Were I a more topical writer, I'd use this space to expound upon the idiocy of missile defense. But really, what could I say besides that it doesn't work?
If you can't shoot a missile down in a lab environment, and by that I mean some island in the Pacific where no one of any substance (as measured in USD) lives, or sometimes even get your anti-missile-missile to launch on command (now there's a metaphor for you) what hope do you have of shooting down an enemy missile that doesn't have a GPS tracking beacon in it? Then again, the mere existence of a missile defense "shield" might convince America's enemies to deliver their nuclear payloads via some other vector, which would be a victory in itself. Maybe they'd use a hovercraft. That would be cool.

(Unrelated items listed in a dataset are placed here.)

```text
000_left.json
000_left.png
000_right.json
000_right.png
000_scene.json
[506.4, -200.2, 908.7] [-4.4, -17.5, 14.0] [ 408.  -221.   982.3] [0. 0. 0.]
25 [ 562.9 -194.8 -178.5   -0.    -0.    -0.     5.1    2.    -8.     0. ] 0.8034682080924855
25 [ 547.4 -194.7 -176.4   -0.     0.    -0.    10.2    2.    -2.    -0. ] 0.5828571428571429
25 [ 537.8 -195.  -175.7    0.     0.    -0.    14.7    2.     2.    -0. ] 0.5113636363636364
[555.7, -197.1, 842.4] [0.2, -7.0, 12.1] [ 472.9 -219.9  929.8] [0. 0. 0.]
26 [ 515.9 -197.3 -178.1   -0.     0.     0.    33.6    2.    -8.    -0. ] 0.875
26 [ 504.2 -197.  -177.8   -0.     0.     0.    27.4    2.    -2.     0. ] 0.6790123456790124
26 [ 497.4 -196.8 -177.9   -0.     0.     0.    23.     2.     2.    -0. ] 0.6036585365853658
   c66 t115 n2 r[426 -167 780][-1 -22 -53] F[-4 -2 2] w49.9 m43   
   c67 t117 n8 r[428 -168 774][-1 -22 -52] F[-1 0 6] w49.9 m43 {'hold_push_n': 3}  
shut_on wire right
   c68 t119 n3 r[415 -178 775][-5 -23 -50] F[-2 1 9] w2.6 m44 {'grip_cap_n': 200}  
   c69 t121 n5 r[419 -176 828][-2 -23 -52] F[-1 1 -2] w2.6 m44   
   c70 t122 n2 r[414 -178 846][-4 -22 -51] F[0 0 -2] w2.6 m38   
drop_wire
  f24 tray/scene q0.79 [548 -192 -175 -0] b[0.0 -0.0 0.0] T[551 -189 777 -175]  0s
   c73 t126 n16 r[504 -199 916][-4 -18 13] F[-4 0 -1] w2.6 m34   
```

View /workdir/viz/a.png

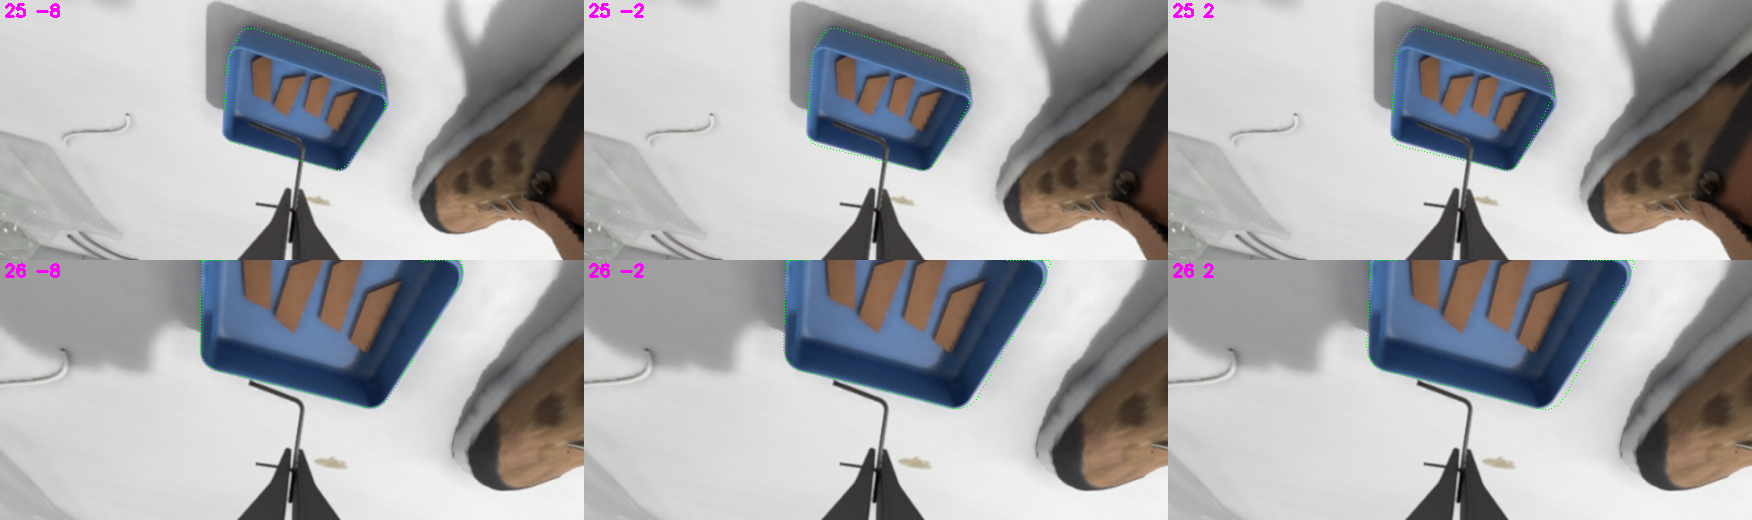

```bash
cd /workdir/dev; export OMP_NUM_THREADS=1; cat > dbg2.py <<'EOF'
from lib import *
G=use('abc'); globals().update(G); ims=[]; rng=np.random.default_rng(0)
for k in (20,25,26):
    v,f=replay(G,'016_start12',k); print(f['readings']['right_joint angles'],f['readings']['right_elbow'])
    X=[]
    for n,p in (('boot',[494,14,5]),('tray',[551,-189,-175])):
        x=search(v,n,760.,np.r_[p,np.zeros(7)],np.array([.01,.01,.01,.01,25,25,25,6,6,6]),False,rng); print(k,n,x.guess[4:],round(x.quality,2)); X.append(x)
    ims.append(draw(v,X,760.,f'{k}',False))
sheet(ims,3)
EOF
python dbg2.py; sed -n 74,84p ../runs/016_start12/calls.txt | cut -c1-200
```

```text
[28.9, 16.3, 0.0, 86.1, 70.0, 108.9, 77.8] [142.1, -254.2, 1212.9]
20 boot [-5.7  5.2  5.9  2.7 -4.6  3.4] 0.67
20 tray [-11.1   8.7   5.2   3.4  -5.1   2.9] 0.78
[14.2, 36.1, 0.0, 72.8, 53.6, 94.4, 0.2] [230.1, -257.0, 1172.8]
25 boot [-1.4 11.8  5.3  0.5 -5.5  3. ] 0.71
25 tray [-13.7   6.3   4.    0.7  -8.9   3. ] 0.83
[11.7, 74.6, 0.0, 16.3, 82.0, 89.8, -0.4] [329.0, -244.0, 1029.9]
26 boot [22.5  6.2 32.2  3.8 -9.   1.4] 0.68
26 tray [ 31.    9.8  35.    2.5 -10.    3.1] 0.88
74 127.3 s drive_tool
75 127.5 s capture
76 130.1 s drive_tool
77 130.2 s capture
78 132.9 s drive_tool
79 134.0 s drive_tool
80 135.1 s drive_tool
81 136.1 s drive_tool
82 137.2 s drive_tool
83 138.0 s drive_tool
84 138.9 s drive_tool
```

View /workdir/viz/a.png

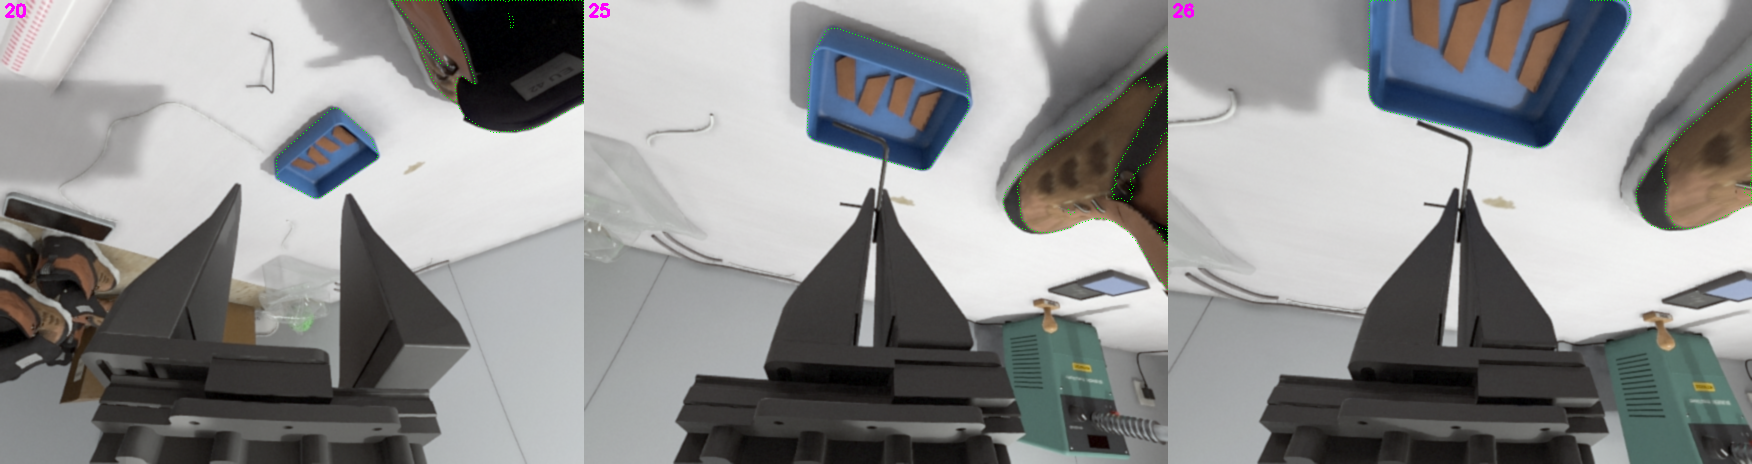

Instead of missile defense, a subject on which I have nothing to say, I'm going to talk about online begging. Specifically the invention of same, which Tycho of Penny Arcade claims as his own.
If you haven't read yesterday's rant on the subject (I don't know, maybe you're new to the internet, or you're just looking for demon fucking videos and stumbled here by mistake), he starts out by mentioning that some blogger or other has decided to start begging. From there he makes a few good points, like the fact that panhandling and busking are nothing new in the real world, and in fact aren't new in the online world either.
But then his inner child throws a tantrum, and he starts whinging all over the page. It's kind of embarrassing to read, which is why I'm going to quote some of it for you:
I was reading an article called "The History of Webcomics" over on Comixpedia, and their section on donations begins with Something Positive's historic drive. That's fine with me, because he's one of ours and his comic is great. But I'll be Goddamned if I'm going to read page after page adulating this other guy for his intrepid esprit. When he sees me, he can touch his Goddamn forehead to the dirt. And he can thank webcomics for clearing the path that made his life of simian excess possible.
What can a person say to that? Pull the shock dildo out of your ass and re-read your own last four paragraphs, Tycho, because the voltage is affecting your brain.
Begging online is nothing new, and if you really think about it Tycho himself was the first blogger to panhandle on the web. What is Penny Arcade but a blog with a regularly updated art section? And unlike Playboy, people really do just read it for the articles.
However, while it's valid to criticize the NKOTB for bringing nothing new to the table, it takes a remarkable level of myopia to then claim to have "invented" eBeggary. This is not Wired magazine, and everything is not new again on the internet.
Not only have there been paupers as long as there's been money (longer, if you don't grade on a curve), a gallstone-sized chunk of them have been artists. The very concept of a patron or benefactor implies an unequal trade much more in line with charity than with the mundane workings of commerce. For as long as there have been instrumentalists playing in public, there have been instrument cases lying open at their feet.
I suppose Tycho deserves some credit for finding a way to make money off of something that has no value. Maybe the recording industry should give him a call. Whatever contributions he has made to "the scene," it's not enough to justify, as the British would say, a massive ego-wank in public. DC out.
Incidentally, today's newspost topic was requested by a loyal reader from Australia. If you don't like it, go bitch on the Official UAC Forums.
In a stunningly derivative sitcom twist, Penguinx broke his hand punching out a vagrant who wandered onto his property over the weekend. His drawing hand.
Fortunately it's happened enough over the years that he's learned to work around the injury, and as you can see he can still bring the T&A even while enfeebled. If you have other complaints about the artwork, like the lack of color in recent strips or Ilene's butterface, keep in mind that his left hand isn't broken, and his right has been broken enough that he learned to draw with it in that state. If he's drunk enough, he might just hit you with the cast.